Don’t rinse the bubbles off it or wipe it, just let it drip dry. The residue of the bubbles from the detergent puts a coating on the inside of the spacer. This stops the creation of static electricity inside, which can make the medication stick to the sides of the spacer instead of travelling through.
f you don’t clean your spacer, it won’t work as well, and the valve inside may not work either. Some spacers have a removable valve (a piece of rubber that you can take out and wash separately).
If you are using Tilade or Intal (types of preventer medications), you should wash your spacer more frequently. These medications are quite sticky, and build up faster than other medications.
Replace your spacer about every 12 months if you use it every day. If it breaks or cracks, get a new one straight away.
Community Spacers and Asthma Emergency Kits
Some places will have a spacer ready just in case there is an asthma emergency. This is common in schools, children’s services and some sporting clubs or workplaces.
There have been policy changes in 2012 around the use of community spacers which are now applied across all Asthma Foundations in Australia.

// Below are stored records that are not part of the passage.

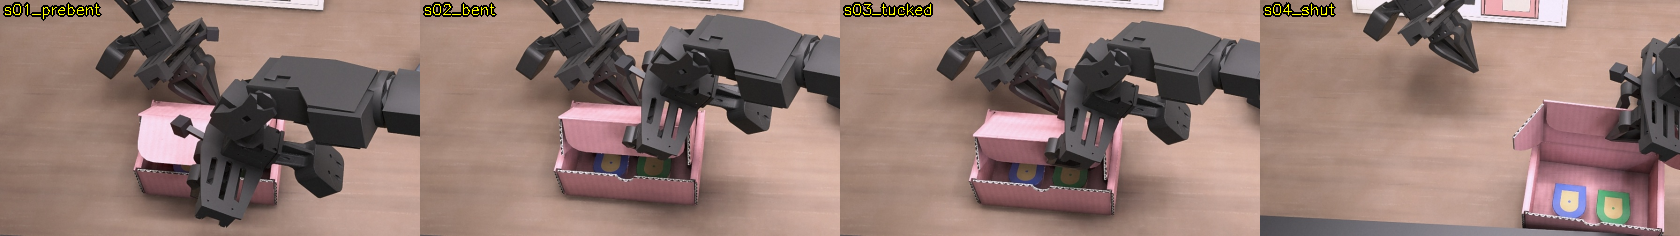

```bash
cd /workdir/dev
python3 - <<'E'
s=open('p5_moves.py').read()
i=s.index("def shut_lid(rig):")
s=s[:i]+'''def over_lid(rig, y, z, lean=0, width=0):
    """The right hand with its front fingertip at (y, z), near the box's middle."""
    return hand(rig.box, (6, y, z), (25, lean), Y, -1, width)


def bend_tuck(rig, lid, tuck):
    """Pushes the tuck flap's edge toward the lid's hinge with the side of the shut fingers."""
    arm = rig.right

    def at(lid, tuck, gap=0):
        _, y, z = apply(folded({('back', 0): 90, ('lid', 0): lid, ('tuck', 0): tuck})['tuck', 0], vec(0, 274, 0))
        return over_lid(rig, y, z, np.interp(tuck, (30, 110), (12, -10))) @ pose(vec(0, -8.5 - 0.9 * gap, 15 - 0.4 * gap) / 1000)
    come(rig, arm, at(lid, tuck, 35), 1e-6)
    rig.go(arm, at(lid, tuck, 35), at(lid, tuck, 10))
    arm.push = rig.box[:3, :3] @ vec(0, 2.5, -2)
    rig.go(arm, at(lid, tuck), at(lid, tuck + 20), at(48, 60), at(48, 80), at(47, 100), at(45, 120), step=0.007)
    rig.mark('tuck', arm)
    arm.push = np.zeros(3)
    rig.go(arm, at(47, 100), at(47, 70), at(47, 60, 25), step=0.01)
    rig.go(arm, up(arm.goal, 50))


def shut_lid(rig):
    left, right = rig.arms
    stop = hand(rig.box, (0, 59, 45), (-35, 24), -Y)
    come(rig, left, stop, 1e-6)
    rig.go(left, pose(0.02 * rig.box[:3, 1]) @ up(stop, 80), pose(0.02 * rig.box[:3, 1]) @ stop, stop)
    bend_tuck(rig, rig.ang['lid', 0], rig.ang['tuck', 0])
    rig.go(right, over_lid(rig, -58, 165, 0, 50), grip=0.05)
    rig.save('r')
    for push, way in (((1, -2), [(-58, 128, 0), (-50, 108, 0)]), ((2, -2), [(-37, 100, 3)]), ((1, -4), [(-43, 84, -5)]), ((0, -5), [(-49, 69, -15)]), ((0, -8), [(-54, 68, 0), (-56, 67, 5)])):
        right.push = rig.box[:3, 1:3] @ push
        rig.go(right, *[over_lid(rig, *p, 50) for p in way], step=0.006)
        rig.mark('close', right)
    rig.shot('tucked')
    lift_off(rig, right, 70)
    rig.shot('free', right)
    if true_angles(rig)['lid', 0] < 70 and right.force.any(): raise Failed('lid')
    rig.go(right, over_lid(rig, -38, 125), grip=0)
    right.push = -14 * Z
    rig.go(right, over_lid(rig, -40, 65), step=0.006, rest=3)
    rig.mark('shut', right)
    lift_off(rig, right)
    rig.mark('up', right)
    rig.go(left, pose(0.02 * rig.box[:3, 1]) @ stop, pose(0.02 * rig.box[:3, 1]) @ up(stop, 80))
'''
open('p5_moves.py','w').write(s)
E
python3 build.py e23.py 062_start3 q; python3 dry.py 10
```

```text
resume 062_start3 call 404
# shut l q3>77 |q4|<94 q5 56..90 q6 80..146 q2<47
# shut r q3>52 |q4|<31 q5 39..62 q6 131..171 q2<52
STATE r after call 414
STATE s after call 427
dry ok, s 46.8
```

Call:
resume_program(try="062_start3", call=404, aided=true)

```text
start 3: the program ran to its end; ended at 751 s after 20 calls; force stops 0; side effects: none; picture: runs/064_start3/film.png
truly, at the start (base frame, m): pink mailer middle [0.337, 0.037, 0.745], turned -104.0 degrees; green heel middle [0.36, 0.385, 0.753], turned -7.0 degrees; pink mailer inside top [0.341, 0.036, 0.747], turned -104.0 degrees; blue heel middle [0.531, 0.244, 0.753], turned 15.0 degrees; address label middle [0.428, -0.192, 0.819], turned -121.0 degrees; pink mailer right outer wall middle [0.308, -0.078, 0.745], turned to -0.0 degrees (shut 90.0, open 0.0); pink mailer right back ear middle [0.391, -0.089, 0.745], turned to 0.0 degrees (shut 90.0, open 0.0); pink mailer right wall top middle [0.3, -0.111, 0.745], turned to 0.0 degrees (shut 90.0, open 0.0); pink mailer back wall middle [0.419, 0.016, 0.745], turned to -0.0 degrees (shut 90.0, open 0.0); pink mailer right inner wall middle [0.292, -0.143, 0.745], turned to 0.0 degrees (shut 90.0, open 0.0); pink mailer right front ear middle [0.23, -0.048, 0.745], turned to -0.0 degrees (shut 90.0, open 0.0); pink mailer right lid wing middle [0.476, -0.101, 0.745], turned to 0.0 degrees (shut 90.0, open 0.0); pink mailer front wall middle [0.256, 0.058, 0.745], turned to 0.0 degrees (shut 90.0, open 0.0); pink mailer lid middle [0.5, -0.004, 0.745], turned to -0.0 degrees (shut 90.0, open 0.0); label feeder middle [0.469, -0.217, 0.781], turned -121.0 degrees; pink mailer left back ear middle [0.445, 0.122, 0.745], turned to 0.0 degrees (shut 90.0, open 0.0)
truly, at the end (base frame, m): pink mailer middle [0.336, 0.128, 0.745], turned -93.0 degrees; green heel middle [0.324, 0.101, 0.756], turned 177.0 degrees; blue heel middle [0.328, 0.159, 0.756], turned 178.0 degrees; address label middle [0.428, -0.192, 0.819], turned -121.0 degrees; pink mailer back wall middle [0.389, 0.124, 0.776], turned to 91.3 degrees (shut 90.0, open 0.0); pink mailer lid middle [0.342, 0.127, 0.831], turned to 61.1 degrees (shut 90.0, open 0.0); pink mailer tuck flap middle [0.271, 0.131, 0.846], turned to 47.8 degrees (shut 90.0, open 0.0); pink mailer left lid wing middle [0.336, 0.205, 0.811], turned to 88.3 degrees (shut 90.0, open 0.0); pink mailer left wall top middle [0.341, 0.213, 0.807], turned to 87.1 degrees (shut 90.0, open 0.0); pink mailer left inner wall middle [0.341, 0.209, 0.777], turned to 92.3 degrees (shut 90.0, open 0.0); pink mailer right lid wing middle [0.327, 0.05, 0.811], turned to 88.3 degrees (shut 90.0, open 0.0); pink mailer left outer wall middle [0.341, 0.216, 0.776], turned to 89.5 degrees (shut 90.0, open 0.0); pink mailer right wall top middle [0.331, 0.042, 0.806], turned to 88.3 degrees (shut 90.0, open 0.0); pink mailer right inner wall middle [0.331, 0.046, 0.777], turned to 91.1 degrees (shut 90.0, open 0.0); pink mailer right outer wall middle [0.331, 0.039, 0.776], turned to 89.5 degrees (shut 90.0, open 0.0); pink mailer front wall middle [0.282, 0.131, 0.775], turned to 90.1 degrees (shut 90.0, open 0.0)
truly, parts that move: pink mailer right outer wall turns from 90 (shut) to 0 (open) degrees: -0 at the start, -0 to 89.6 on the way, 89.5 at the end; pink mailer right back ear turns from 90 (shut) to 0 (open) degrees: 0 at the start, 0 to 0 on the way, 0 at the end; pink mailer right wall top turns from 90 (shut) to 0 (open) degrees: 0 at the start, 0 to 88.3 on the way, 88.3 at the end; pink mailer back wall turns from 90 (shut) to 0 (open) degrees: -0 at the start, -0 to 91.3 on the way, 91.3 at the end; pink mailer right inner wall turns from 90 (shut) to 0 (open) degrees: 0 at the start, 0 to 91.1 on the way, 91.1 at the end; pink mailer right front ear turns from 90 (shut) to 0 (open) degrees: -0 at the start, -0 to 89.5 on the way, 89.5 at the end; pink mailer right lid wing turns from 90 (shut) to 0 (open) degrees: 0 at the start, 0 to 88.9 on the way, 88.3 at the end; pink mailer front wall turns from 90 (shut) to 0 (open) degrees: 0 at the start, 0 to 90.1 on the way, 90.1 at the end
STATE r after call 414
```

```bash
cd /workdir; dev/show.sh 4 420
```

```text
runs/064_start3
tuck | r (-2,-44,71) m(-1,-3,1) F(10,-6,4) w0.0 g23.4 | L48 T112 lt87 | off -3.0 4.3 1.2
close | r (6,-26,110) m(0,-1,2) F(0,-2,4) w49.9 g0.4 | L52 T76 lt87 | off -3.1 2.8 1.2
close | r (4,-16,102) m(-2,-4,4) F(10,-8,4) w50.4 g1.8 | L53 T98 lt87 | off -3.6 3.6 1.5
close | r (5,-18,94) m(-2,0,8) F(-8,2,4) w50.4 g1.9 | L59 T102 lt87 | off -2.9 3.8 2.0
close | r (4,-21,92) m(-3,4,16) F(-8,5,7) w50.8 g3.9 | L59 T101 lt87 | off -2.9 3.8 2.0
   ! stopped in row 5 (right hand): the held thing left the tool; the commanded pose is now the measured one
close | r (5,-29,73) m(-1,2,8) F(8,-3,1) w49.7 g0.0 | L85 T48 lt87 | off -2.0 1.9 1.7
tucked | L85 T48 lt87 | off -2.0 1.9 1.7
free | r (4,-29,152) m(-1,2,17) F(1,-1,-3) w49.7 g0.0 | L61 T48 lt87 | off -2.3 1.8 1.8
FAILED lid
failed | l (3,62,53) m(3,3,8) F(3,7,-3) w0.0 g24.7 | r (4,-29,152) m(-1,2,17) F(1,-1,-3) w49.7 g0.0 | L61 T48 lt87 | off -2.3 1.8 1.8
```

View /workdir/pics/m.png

Asthma Australia recommends that all spacers should be used by one person only. This recommendation is based on NHMRC Australian Guidelines for the Prevention and Control of Infection in Healthcare (2010) which advises that medical devices that come into contact with mucous membranes or non-intact skin should be single use or sterilised after use. This means that once a spacer has been used, it should be given to the person who used it, or thrown away. They should not be washed and reused for another person.Spare spacers should always be available to restock the Asthma Emergency Kit.
While the risk of transmission of infection is small, first aiders must always follow infection control instructions.